Bouchée Boucher
Neighbourhood: St Boniface
Address: 101-300 Taché Ave
Phone: 204-237-1530
Entrées: $25-$35
When a new restaurant opens at a popular corner that has perplexed many business starts before it, eyebrows raise. When that restaurant is opened by a team of chefs and enthusiasts who want to introduce the community to a business concept not yet trending in Peg city, tongues wag. This is the case with restaurant butcher shop Bouchée Boucher.
A bright window lined room is fashionably festooned in contemporary upholstery, shades of blond wood and a few red chairs to spice things up. Two entrances, one to the dining room, the other through the retail space, both set the scene. It is lively and loud, and the greeting is warm. Entering through the store teases what’s to come. Shelves are stocked with Manitoba brands, specialty food, and gifts and souvenirs reflecting the practice of buying local. The way to the restaurant passes in front of the temptation case – beautifully laid out cuts of meat that will arrive at tables seared, roasted and braised throughout the evening.
While at first blush diners may expect a menu dominated by meat, it is quality, not quantity, that is revered here. Many dishes are presented as small plates, encouraging sharing tastes. Larger plates are presented too, with the suggestion to share among more.

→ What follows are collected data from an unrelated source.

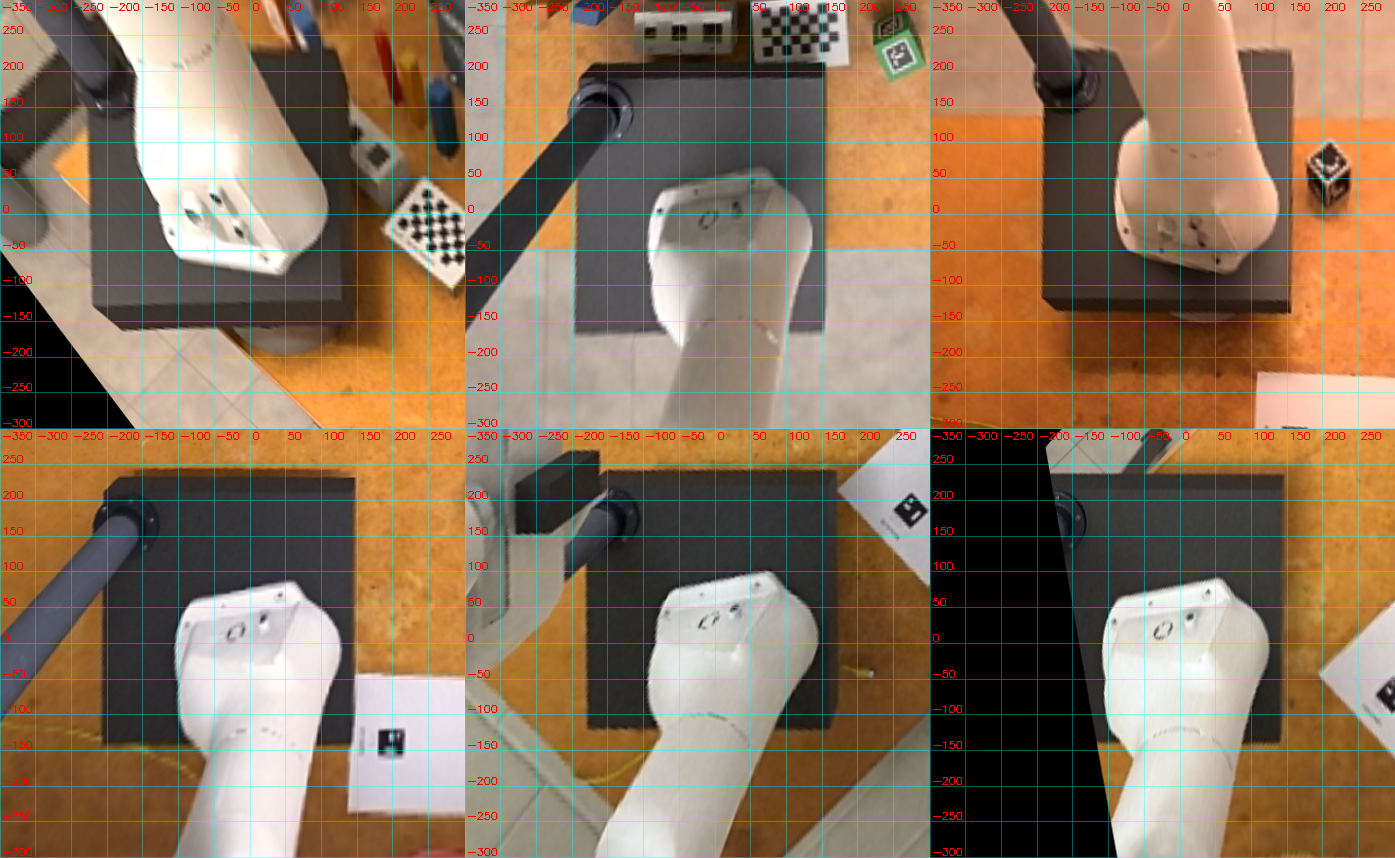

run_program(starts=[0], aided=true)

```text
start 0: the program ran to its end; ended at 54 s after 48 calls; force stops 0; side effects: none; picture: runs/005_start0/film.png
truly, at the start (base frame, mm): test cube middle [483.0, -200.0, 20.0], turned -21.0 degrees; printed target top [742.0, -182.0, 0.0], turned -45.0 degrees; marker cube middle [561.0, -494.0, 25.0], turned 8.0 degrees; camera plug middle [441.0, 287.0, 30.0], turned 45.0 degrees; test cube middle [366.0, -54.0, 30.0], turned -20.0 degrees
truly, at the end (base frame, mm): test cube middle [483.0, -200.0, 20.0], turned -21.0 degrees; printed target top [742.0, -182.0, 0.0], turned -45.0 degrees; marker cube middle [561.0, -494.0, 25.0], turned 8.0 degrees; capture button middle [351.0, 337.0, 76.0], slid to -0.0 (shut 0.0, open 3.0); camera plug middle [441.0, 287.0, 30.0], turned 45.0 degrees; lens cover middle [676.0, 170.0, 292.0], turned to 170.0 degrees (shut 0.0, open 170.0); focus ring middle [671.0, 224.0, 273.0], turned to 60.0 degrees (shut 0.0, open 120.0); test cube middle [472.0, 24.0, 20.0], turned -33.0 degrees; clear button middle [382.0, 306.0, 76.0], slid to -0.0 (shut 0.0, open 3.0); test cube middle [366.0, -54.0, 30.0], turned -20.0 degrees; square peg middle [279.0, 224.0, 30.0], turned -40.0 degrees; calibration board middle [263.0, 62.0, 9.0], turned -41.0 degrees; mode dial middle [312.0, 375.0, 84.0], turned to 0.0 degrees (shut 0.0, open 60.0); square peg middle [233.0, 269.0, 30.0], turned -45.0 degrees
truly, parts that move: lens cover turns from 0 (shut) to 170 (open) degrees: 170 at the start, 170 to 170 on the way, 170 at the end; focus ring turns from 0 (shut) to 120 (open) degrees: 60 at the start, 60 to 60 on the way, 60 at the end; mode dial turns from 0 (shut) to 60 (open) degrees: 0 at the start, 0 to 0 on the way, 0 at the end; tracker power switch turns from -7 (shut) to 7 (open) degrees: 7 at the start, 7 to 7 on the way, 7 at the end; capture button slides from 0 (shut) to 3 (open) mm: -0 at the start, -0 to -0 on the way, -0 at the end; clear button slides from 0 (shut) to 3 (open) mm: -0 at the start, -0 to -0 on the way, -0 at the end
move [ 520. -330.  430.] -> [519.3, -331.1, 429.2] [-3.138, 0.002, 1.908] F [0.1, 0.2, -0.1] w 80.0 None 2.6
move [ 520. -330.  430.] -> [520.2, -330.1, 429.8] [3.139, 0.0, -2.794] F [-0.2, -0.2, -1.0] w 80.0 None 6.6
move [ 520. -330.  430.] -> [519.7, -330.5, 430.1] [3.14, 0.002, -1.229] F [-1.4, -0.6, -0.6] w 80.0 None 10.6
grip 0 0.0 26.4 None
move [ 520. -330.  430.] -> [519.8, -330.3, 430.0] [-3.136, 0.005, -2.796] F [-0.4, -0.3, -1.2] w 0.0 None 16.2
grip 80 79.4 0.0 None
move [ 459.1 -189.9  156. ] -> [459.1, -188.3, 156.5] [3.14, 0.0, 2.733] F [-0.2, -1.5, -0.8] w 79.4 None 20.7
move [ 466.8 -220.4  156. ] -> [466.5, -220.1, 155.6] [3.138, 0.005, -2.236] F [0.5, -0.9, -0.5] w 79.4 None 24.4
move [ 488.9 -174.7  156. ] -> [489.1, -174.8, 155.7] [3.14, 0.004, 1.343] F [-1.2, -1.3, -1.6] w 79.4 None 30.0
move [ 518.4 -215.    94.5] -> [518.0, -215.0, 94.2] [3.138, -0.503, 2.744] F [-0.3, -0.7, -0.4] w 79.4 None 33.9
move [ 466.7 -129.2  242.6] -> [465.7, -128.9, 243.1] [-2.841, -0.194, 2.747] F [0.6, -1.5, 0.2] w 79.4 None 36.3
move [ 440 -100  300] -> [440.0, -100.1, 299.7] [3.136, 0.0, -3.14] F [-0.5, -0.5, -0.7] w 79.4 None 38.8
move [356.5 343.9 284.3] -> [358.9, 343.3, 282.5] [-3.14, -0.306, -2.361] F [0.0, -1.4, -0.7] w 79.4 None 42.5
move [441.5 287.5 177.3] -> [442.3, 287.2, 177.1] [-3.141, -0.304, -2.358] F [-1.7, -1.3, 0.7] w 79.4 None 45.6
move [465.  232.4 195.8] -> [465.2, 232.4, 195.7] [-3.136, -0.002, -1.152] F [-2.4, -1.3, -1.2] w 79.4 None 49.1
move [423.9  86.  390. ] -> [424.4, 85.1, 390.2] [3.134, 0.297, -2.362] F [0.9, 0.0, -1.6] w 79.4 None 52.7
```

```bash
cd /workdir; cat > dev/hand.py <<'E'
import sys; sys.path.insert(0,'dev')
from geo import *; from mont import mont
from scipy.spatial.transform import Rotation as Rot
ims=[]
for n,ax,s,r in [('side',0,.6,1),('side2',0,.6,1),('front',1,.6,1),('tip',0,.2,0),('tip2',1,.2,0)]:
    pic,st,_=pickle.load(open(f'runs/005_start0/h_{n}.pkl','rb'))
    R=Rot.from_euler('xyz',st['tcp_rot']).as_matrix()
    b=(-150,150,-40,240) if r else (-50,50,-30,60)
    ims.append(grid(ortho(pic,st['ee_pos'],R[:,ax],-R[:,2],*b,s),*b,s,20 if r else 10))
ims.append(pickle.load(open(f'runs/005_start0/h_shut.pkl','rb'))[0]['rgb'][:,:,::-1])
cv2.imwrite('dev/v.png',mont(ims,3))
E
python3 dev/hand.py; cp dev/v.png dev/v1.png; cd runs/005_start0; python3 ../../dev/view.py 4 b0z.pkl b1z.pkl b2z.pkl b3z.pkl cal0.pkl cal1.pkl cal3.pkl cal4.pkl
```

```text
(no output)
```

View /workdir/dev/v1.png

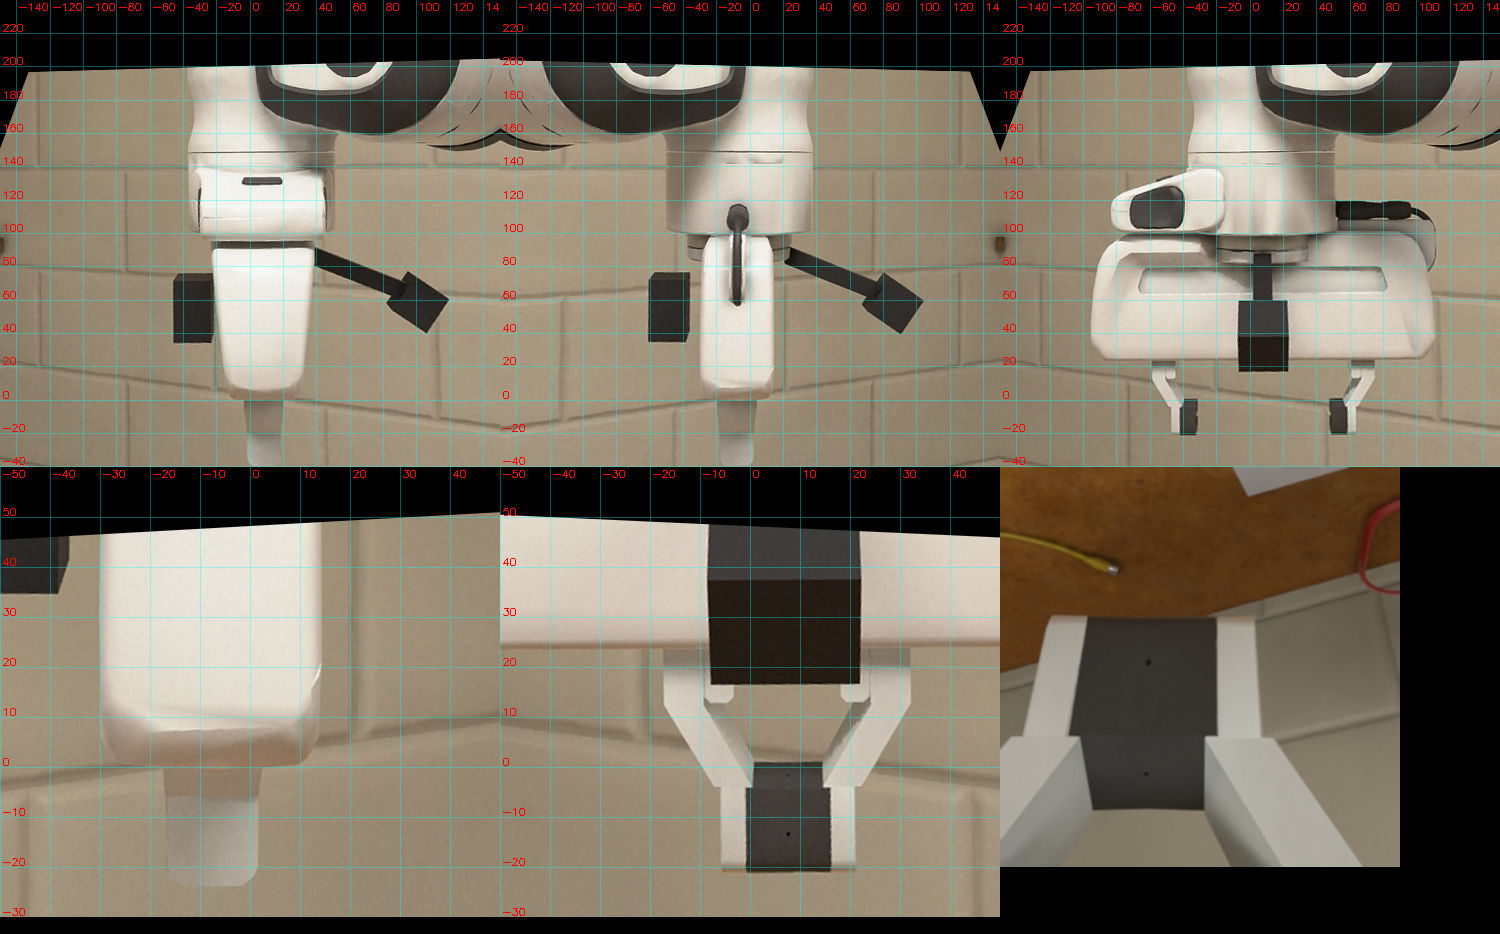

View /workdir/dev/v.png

Vegetables, the food group of the moment, appear at the top of the dinner menu and coax some palate pushing. Pairings of herbs and spices eschew the expected: like maple, mint and pickled chiles (fennel); dates, orange, and sumac (fennel); and raisin puree and farro (carrots). The ubiquitous beet salad is traded for a gorgeous beet fritter dressed with whipped goat cheese, caramelized honey, and an innovative crispy quinoa crumble. Even mashed potatoes skew a bit glam, infused with ricotta, lemon honey and basil.
Of course, proteins are celebrated too. With a team of butchery specialists in the next room, the meat dishes are stellar. Braised beef is tender, satisfying and lusciously bathed in a red wine jus. Spaetzle, mushrooms, and celery root puree offer a classic flavour combination with a lighter twist. The pork loin chop is another exquisitely prepared winner. Roasted cabbage, warm apples, walnuts and calvados beautifully add texture and deliver a balanced plate with hints of sweet, salty and sour.
Lest we think all the good stuff is on dinner menus, lunch and Sunday brunch here offers a no holds barred approach too. An ever changing menu guarantees a few new delights every visit. Waffles topped with caramel sauce and cinnamon honey gelato, French toast with tomato jam, and pork belly can be wolfed down to the tunes of different local musicians – making Sunday a fun day.
Open Mon-Thu 11 am-10 pm, Fri-Sat 11 am-11 pm, Sun 10 am-2 pm.